One function of this form seems to be 3PL object marker on verbs. It has
been identified as such in most of the literature. However there seems to
be a slight twist. In eliciting forms, I have been told that this form can
only refer to human beings. For example:
waNk naaNka waacanaN.
waNk naaNka wa-haca-naN.
men those 3PL-1S to see- DEC.
I saw those men.
caa naaNka hacanaN.
caa naaNka haca-naN.
deer those 1S-to see-DEC
I saw those deer.
When I started to ask, speakers informed me that this was the case. That
wa- when used as a 3PL object marker can only refer to human beings. I
noticed in the Boas and Deloria Grammar of Dakota that a similar form exists
in that langauge. Namely wica which they state is the plural object for
human and animate beings.
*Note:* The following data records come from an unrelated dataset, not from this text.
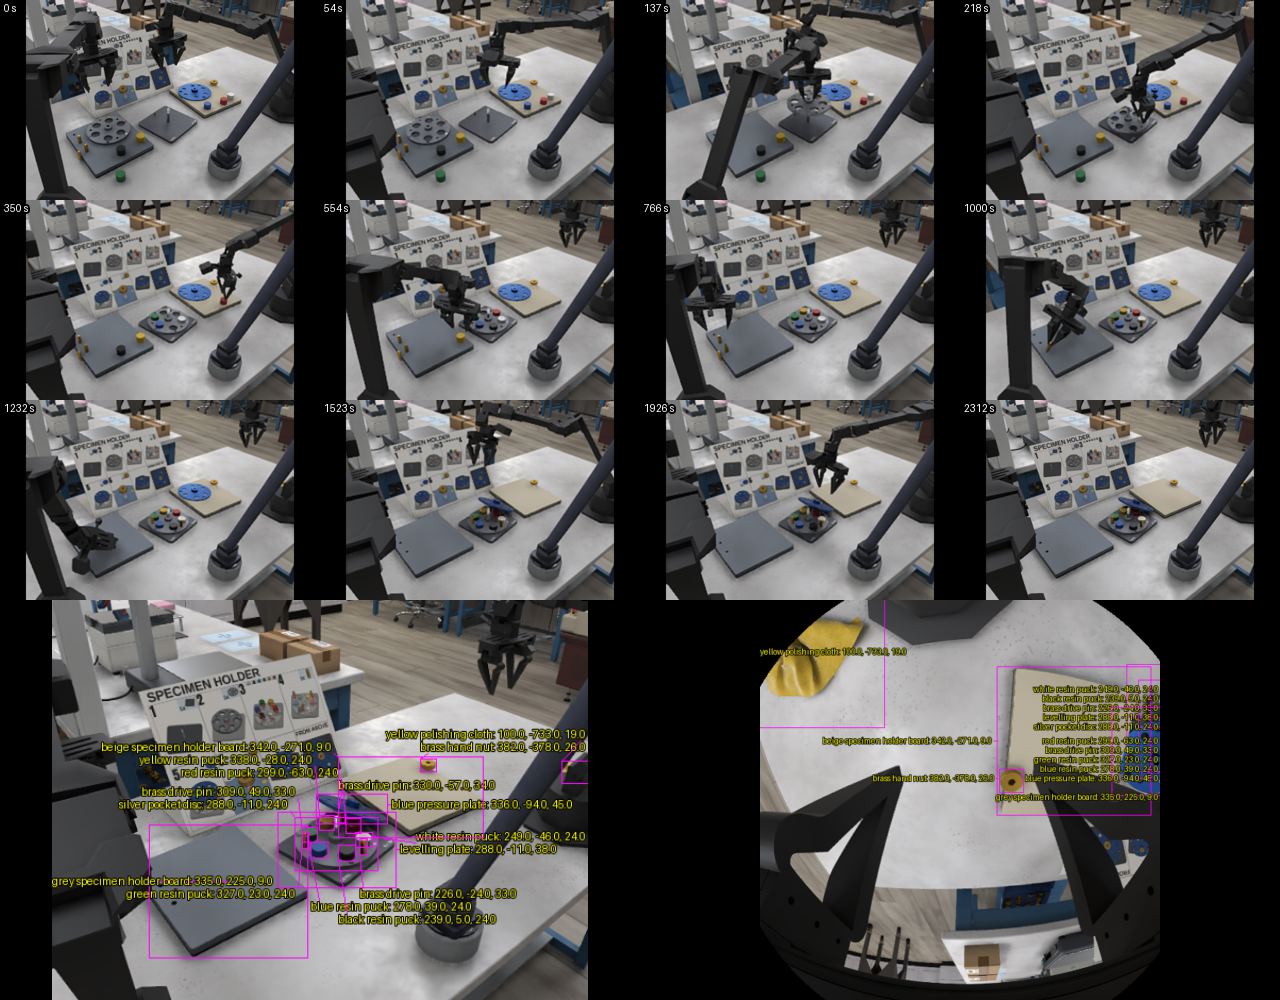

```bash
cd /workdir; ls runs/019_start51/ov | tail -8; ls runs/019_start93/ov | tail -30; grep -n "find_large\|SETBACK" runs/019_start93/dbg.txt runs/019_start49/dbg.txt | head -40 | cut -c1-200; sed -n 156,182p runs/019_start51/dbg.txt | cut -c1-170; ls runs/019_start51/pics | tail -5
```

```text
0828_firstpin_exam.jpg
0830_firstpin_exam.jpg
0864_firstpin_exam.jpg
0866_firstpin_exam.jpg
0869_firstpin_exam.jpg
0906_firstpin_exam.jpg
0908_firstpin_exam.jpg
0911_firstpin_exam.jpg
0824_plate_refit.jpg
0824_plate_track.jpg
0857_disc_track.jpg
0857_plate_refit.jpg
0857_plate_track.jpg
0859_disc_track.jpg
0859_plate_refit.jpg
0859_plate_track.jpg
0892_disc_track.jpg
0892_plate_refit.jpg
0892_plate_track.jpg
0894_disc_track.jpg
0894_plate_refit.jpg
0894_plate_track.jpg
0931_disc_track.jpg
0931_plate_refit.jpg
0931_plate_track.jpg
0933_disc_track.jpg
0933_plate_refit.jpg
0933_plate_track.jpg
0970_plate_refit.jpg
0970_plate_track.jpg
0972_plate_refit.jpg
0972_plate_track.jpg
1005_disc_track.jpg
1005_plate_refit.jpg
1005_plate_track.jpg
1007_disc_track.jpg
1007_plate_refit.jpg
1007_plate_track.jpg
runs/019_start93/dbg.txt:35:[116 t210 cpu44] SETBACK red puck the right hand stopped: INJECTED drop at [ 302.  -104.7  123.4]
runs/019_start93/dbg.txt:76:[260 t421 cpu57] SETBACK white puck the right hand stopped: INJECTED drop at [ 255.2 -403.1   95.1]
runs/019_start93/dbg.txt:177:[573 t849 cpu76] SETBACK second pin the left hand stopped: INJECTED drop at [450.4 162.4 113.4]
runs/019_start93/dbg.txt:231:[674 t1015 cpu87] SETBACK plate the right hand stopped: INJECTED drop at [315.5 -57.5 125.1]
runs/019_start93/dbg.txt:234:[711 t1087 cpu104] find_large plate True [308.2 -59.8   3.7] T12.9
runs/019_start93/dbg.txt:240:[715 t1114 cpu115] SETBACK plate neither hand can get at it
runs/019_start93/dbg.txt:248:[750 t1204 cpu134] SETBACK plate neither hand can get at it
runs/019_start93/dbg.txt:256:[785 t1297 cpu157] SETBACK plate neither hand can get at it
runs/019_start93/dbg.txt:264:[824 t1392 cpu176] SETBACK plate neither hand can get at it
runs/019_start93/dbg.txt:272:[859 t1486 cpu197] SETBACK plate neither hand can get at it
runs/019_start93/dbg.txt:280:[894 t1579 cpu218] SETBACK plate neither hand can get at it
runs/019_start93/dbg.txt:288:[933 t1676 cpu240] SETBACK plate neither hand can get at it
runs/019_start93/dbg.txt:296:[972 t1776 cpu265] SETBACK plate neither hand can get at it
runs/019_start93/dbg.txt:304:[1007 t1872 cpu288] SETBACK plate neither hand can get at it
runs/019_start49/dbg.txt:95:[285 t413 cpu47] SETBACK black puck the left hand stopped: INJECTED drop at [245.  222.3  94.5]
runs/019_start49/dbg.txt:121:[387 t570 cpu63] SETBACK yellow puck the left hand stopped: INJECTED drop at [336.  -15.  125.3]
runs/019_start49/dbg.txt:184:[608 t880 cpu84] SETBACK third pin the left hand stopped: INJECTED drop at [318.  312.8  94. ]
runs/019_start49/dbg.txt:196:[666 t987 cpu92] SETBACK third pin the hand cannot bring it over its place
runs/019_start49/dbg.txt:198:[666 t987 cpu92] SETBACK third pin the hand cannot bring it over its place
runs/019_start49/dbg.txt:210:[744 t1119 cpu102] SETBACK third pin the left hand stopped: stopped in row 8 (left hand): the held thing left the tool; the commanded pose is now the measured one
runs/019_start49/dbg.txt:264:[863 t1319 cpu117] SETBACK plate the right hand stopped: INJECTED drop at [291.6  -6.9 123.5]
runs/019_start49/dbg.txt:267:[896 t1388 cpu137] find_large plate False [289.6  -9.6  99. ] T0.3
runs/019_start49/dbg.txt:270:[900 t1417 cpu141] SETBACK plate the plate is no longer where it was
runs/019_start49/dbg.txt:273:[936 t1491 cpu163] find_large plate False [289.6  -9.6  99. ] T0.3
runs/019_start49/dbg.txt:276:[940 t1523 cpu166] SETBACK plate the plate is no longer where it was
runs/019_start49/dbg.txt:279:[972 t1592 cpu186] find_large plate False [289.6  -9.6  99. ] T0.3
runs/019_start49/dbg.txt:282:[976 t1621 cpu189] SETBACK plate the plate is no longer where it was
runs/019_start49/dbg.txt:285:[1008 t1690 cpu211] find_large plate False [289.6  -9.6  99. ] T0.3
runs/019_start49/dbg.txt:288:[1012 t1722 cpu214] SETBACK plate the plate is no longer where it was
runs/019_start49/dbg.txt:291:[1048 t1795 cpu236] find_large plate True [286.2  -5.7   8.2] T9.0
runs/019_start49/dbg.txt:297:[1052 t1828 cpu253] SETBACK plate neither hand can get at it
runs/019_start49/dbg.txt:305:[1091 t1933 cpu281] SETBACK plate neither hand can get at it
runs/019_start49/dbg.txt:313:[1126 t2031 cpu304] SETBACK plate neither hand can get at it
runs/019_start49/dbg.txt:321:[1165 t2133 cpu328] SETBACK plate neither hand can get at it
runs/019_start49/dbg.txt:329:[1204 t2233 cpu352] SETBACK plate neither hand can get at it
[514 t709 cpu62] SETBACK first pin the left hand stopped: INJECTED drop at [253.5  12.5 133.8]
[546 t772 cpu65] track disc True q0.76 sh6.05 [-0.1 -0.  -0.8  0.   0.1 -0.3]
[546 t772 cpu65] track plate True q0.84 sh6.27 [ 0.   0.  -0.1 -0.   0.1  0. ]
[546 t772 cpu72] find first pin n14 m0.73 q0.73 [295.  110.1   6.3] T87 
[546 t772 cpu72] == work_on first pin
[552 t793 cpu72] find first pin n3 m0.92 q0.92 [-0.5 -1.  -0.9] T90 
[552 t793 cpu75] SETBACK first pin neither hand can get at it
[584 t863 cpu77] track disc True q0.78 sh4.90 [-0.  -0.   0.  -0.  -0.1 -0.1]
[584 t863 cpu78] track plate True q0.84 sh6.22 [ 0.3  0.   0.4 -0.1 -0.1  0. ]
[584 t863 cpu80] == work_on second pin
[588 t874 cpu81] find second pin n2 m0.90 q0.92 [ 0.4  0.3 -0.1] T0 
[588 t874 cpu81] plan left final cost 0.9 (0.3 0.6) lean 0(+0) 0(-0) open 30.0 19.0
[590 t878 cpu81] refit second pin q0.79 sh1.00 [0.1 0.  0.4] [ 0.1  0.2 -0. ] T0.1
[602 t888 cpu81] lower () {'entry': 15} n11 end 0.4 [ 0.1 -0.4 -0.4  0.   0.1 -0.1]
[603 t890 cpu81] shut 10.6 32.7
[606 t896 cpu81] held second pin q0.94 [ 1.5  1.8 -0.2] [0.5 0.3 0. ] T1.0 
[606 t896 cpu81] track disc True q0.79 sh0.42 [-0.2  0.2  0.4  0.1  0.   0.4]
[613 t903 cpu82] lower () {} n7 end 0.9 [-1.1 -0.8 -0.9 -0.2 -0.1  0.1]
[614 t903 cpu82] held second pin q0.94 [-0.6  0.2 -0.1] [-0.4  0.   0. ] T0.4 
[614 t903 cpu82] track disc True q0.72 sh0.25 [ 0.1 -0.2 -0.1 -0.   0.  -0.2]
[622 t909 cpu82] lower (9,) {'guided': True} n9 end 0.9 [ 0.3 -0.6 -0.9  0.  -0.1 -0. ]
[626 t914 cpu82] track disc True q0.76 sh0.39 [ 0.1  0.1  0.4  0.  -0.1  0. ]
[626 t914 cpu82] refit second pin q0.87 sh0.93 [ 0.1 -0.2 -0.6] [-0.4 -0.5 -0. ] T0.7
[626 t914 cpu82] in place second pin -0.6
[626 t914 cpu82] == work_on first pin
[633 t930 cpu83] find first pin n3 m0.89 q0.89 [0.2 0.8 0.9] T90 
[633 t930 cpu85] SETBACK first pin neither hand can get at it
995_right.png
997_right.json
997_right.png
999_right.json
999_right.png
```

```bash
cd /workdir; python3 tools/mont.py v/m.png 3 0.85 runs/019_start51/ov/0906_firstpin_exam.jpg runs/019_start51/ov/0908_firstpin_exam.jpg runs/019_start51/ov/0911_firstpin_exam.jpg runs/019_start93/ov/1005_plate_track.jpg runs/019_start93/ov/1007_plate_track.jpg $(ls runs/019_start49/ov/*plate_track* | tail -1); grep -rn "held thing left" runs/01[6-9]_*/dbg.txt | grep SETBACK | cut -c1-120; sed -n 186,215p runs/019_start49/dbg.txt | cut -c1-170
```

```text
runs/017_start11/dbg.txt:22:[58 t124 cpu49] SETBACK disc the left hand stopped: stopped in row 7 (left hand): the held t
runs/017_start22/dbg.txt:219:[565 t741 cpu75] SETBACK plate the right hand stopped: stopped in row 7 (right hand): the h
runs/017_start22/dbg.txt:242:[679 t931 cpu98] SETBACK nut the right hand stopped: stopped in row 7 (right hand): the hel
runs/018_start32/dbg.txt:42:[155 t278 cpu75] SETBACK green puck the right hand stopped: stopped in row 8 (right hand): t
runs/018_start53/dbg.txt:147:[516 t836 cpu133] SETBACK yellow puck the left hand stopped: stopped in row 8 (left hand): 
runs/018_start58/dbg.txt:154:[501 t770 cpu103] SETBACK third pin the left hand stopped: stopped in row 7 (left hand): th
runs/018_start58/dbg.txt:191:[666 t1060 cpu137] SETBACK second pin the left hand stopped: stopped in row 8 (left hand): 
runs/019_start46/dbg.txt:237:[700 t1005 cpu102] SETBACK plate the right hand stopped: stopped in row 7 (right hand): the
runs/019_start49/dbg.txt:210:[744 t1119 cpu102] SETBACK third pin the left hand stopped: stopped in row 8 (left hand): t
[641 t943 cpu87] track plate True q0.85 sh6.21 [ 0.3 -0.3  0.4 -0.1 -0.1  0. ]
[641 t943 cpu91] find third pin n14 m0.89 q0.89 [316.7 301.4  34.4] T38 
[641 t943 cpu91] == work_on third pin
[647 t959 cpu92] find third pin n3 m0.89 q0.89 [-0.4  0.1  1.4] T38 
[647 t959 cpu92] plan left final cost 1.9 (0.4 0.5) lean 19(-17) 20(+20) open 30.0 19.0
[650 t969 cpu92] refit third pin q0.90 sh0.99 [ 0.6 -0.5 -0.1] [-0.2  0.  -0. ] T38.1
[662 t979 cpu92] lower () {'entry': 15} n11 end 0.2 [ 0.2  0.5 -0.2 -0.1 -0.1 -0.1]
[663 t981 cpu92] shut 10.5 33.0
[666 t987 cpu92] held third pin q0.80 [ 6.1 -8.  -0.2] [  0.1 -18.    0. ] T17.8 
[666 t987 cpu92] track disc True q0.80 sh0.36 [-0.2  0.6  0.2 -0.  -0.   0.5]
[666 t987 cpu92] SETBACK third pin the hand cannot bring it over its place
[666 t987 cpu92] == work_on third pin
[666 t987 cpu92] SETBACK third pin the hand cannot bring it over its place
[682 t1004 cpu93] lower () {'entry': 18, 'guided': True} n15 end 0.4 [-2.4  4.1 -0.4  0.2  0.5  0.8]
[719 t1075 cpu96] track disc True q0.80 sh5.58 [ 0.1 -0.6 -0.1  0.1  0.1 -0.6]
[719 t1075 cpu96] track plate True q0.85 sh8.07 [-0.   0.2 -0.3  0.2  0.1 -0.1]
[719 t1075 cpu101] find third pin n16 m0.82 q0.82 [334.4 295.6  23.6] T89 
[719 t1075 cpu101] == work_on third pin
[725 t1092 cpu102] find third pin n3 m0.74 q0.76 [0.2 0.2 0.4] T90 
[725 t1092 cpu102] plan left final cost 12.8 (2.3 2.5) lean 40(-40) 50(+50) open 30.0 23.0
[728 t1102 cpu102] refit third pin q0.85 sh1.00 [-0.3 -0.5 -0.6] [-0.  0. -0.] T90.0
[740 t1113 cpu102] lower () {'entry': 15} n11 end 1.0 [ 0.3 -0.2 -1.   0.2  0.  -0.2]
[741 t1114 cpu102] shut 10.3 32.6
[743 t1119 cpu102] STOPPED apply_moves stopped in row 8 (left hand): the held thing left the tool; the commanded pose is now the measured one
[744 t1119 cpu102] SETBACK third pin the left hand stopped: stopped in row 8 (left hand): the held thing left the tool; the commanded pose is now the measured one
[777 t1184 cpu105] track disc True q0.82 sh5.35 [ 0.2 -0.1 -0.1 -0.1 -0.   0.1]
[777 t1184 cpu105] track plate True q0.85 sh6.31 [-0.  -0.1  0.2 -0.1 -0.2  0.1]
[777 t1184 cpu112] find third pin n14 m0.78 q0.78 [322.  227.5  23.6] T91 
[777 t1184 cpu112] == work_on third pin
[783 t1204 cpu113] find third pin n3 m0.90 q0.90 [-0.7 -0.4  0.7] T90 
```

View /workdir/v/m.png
They do not go further into depth so I have no
idea what they mean by animate being.
I havent run across any other examples of this through the course of my
studies. I also have no idea what to call this phenomenon other than trying
to describe it. Is this happening in other Siouan langauges? Could it be
some type of remnant of a noun class system that has ,over time,
dissappeared? I would appreciate any comments you all might like to make.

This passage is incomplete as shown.